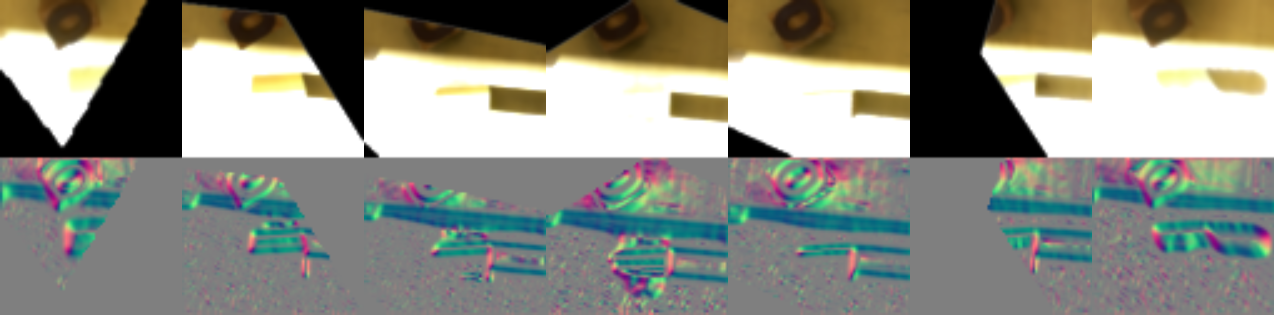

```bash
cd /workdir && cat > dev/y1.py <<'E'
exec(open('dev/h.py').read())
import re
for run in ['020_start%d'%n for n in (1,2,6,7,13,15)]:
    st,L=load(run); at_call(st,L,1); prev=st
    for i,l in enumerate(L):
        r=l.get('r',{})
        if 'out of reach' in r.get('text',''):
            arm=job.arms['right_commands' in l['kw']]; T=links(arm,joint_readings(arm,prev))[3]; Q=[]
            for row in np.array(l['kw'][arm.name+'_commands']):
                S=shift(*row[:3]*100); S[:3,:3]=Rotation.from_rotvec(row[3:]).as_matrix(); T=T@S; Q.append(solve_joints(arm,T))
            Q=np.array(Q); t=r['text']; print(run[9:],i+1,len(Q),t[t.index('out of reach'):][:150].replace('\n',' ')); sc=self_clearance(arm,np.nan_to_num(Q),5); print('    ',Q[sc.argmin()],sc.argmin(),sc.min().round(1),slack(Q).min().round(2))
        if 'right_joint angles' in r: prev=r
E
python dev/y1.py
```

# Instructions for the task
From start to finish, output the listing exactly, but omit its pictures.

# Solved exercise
```bash
cd /workdir && cat > dev/y1.py <<'E'
exec(open('dev/h.py').read())
import re
for run in ['020_start%d'%n for n in (1,2,6,7,13,15)]:
    st,L=load(run); at_call(st,L,1); prev=st
    for i,l in enumerate(L):
        r=l.get('r',{})
        if 'out of reach' in r.get('text',''):
            arm=job.arms['right_commands' in l['kw']]; T=links(arm,joint_readings(arm,prev))[3]; Q=[]
            for row in np.array(l['kw'][arm.name+'_commands']):
                S=shift(*row[:3]*100); S[:3,:3]=Rotation.from_rotvec(row[3:]).as_matrix(); T=T@S; Q.append(solve_joints(arm,T))
            Q=np.array(Q); t=r['text']; print(run[9:],i+1,len(Q),t[t.index('out of reach'):][:150].replace('\n',' ')); sc=self_clearance(arm,np.nan_to_num(Q),5); print('    ',Q[sc.argmin()],sc.argmin(),sc.min().round(1),slack(Q).min().round(2))
        if 'right_joint angles' in r: prev=r
E
python dev/y1.py
```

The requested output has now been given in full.